The Rothwells only had two children. Their first, a daughter named Mary Alice, was born in Bury in 1859. She was baptised there the following year. The Rothwells were slow about these things and didn’t even register Mary Alice’s birth officially. She died in Oswaldtwistle in 1862 and was buried at the parish church in Haslingden.

The next abode for the Rothwells would be Todmorden, where their son Walter would be born in 1866. Perhaps James had been hired in by John Gibson, who was in the process of building Dobroyd Castle around this time? If so then James’s pay wasn’t probably very good as the family were renting a house on George Street. That house would be James’s last home…and Walter’s only. Walter went first, on the 12th of January 1869. Poor little Walter died a death that seems impossible and…just wrong, somehow. He had an abscess at the back of his throat which was lanced after 7 days in an attempt to remove it; instead, something went wrong, and Walter suffocated as a result of the procedure.

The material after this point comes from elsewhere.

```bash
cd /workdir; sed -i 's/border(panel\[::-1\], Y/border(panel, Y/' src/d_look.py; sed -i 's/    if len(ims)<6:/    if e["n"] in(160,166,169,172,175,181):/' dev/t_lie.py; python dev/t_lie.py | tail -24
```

James followed him on the 5th of February. The cause? Bronchitis. Just like with Walter, antibiotics would sort it nowadays, but money couldn’t buy a cure that didn’t exist.

His pay had been good enough, however, to afford exclusive right of burial in this grave plot. That’s why there’s a marker to help point us towards their identities.

Betsy was now triply bereaved, with her husband and both children in their graves. She was illiterate, unable even to sign her name, and so had to find work where she could. In some ways you could say she landed on her feet, finding work in service for a boot and shoemaker in Bury…but she didn’t outlive James by very long in the end. She died in Bury in 1876, at the age of 40, and was buried there.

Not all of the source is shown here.